Deze uitspraak is gedaan door mr. J. van de Merwe, raadsheer, in tegenwoordigheid van mr. P.W.L. van den Bersselaar als griffier.
De beslissing is op 7 september 2021 in het openbaar uitgesproken.
De griffier, De voorzitter,
(mr. P.W.L. van den Bersselaar) (mr. J. van de Merwe)
Afschriften zijn aangetekend per post verzonden op 8 september 2021.
Tegen deze uitspraak kunnen beide partijen binnen zes weken na de verzenddatum beroep in cassatie instellen bij
de Hoge Raad der Nederlanden via het webportaal van de Hoge Raadwww.hogeraad.nl.
Bepaalde personen die niet worden vertegenwoordigd door een gemachtigde die beroepsmatig rechtsbijstand verleent, mogen per post beroep in cassatie instellen. Dit zijn natuurlijke personen en verenigingen waarvan de statuten niet zijn opgenomen in een notariële akte.

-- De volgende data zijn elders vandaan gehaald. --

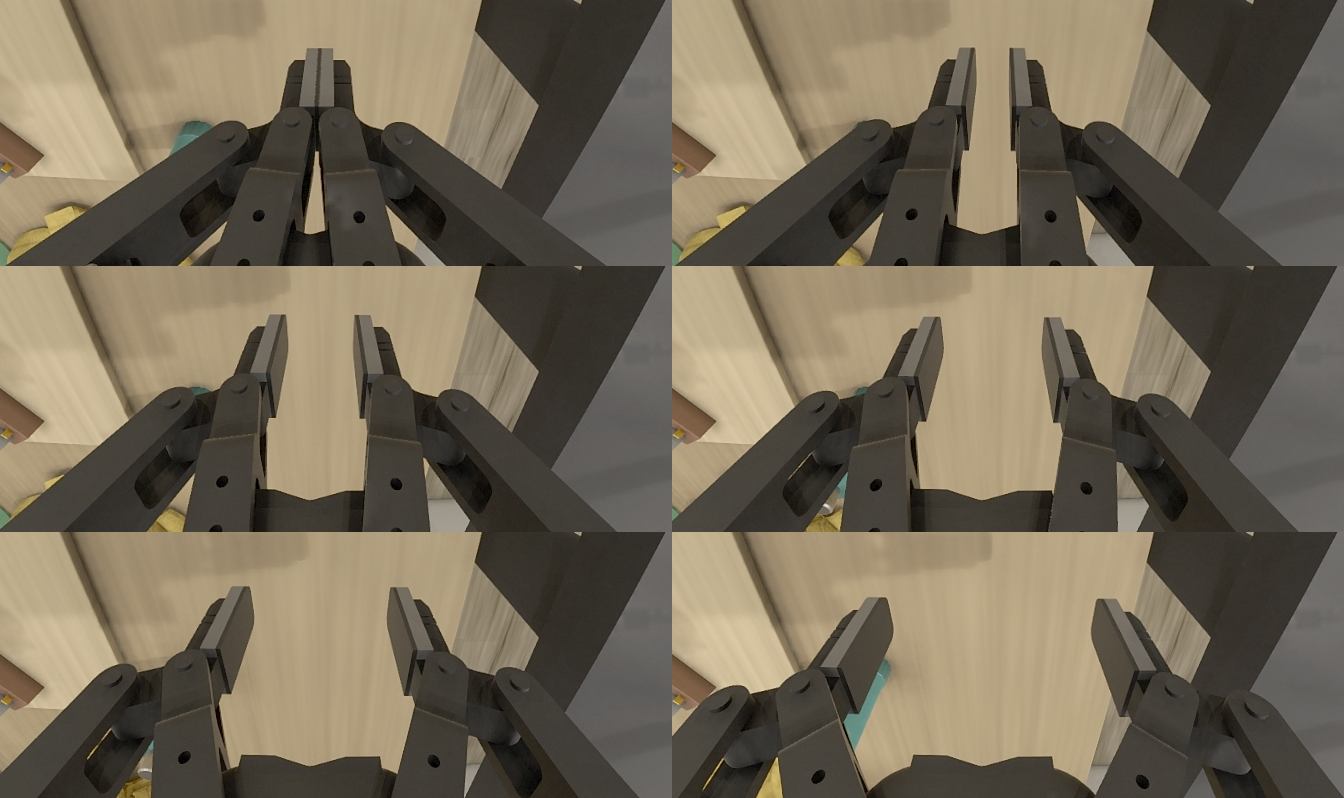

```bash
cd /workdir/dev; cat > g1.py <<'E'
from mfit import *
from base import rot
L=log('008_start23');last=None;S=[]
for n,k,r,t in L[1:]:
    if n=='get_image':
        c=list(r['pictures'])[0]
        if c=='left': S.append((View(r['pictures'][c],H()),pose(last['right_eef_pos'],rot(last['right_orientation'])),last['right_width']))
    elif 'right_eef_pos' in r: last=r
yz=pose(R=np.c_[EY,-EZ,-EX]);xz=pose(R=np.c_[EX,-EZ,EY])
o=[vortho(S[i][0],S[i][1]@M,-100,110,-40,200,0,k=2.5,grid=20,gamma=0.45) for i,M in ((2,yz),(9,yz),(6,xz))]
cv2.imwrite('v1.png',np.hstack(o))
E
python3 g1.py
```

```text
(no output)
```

Als zij geen gebruik willen maken van digitaal procederen kunnen deze personen het beroepschrift in cassatie sturen aan
de Hoge Raad der Nederlanden (belastingkamer), postbus 20303, 2500 EH Den Haag.Alle andere personen en gemachtigden die beroepsmatig rechtsbijstand verlenen, zijn in beginsel verplicht digitaal te procederen (zie
www.hogeraad.nl).
Bij het instellen van beroep in cassatie moet het volgende in acht worden genomen:
1. bij het beroepschrift wordt een afschrift van deze uitspraak gevoegd;
2 - ( alleen bij procederen op papier) het beroepschrift moet ondertekend zijn;
3 - het beroepschrift moet ten minste het volgende vermelden:
a. de naam en het adres van de indiener;
b. de dagtekening;
c. een omschrijving van de uitspraak waartegen het beroep in cassatie is gericht;
d. de gronden van het beroep in cassatie.
Voor het instellen van beroep in cassatie is griffierecht verschuldigd. Na het instellen van beroep in cassatie ontvangt de indiener een nota griffierecht van de griffier van de Hoge Raad. In het cassatieberoepschrift kan de Hoge Raad verzocht worden om de wederpartij te veroordelen in de proceskosten.